Quattro anni fa, Morosini: aspetta ancora giustizia 

In sua memoria tra qualche giorno sarà inaugurato a Milano il primo centro avanzato di cardiologia dello sport e c'è una borsa di studio intitolata a suo nome
Quattro anni fa, Morosini: aspetta ancora giustizia 
Alessandro Aliberti
3 min

ROMA - Quattro anni senza Morosini, quattro anni senza quel ragazzone dal sorriso contagioso, la cui vita, segnata dalla sfortuna, sembrava arrivata al punto di restituirgli qualcosa: aveva realizzato il suo sogno Piermario, era un calciatore professionista talentuoso e in ascesa, dopo aver vissuto un'adolescenza segnata dal dolore legato alle perdite dei propri cari: prima la scomparsa della mamma, a 15 anni, poi quella del padre, appena raggiunta la maggiore età. Ai due lutti si è aggiunto poi il suicidio del fratello, portatore di handicap. A Piermario era rimasta una sorella affetta da una grave forma di disabilità, di cui lui si prendeva cura con amore e dedizione.

 

LE INIZIATIVE - Ma quella sorte beffarda che lo inseguiva da sempre, lo raggiunse quel sabato pomeriggio del 2012, sull'erba dello stadio Adriatico di Pescara, nel posto in cui Morosini si sentiva più al sicuro, un campo di calcio.

Un malore improvviso non diede scampo a quel 25enne dal cuore buono ma debole: si accasciò e non si rialzò mai più. Oggi, 14 aprile 2016, a quattro anni esatti da quel maledetto Pescara-Livorno, la memoria di Piermario è più viva che mai: proprio tra qualche giorno sarà inaugurato a Milano il primo centro avanzato di cardiologia dello sport, c’è una borsa di studio intitolata a suo nome e, proprio in virtù di quanto accaduto al giovane Piermario, numerosi campi e palestre si sono dotati del defibrillatore, strumento che può salvare la vita in determinati casi quando c’è un problema cardiaco.

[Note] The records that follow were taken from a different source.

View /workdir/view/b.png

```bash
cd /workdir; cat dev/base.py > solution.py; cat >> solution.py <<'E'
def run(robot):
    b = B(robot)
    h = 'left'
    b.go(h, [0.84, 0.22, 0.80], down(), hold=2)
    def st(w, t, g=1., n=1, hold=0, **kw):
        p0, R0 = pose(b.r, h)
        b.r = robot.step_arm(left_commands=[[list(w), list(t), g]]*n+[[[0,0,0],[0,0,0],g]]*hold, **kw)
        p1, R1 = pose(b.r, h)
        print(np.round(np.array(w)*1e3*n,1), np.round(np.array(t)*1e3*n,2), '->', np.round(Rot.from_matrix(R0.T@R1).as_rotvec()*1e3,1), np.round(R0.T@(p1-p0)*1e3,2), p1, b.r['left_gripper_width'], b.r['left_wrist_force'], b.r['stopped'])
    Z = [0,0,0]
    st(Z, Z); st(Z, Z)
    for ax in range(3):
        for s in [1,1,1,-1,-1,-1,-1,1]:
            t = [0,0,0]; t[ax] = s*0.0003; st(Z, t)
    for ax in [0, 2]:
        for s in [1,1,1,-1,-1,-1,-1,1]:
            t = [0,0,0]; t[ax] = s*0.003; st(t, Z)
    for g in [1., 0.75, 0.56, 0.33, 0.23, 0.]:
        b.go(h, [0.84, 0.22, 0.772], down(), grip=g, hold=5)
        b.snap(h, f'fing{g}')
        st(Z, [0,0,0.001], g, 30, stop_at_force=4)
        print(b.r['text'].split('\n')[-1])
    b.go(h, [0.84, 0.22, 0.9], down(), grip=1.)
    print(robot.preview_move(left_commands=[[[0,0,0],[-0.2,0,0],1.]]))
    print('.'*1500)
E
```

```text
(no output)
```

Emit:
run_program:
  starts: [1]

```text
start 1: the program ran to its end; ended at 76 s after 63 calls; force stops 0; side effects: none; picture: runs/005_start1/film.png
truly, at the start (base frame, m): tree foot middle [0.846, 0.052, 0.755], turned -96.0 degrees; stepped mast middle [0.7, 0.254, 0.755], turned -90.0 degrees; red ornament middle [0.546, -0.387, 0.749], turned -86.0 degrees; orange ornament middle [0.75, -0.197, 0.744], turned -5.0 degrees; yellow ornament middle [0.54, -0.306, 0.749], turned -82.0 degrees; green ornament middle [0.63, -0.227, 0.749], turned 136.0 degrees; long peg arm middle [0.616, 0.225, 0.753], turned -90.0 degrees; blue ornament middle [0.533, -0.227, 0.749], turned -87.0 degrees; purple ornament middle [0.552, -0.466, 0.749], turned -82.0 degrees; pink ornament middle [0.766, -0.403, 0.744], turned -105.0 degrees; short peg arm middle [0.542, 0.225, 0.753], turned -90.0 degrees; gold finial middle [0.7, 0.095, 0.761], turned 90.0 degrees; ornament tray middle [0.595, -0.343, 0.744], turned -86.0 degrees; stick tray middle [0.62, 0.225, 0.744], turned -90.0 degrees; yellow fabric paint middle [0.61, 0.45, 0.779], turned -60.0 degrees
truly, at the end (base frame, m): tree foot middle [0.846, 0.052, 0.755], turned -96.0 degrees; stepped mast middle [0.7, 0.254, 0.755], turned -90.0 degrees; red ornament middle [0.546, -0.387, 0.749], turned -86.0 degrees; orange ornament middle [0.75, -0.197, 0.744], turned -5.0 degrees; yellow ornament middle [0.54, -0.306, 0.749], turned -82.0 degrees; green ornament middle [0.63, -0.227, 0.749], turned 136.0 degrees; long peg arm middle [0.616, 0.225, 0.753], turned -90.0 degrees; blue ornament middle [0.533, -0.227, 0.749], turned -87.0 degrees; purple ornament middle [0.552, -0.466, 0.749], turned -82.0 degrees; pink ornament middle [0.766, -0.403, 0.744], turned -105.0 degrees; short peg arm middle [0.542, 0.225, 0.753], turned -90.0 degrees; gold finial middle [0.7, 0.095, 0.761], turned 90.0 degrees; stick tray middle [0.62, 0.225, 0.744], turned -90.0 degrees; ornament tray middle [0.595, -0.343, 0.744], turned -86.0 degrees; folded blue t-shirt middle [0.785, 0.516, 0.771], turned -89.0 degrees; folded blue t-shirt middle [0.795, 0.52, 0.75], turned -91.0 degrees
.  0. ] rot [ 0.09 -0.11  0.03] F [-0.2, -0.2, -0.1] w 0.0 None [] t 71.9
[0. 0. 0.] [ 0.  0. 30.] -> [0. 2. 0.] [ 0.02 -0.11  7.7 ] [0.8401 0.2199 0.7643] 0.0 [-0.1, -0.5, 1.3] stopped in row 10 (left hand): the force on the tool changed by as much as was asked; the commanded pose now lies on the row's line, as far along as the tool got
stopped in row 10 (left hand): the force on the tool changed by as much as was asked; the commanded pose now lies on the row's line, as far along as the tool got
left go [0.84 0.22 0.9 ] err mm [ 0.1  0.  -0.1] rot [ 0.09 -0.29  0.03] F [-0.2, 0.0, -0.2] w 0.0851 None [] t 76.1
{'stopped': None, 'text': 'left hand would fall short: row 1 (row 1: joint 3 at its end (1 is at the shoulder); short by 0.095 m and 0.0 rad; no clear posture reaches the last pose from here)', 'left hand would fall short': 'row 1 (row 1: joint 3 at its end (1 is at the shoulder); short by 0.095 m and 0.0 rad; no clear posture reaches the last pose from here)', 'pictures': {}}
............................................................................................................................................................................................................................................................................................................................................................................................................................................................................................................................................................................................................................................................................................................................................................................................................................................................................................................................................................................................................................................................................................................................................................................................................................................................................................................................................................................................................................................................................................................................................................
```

MOROSINI POTEVA ESSERE SALVATO

IL PROCESSO - Probabilmente Piermario poteva essere salvato: quella cardiomiopatia aritmogena mai diagnosticata, la mancanza di un defibrillatore al momento del primo soccorso, il ritardo stesso nei soccorsi; tutto questo contribuì a non dargli scampo. Per la morte dell’ex calciatore del Livorno sono stati rinviate a giudizio, con l’accusa di omicidio colposo, tre persone: il medico del Pescara Ernesto Sabatini, quello del Livorno Manlio Porcellini, e del 118 di Pescara Vito Molfese. Il processo è ancora in corso.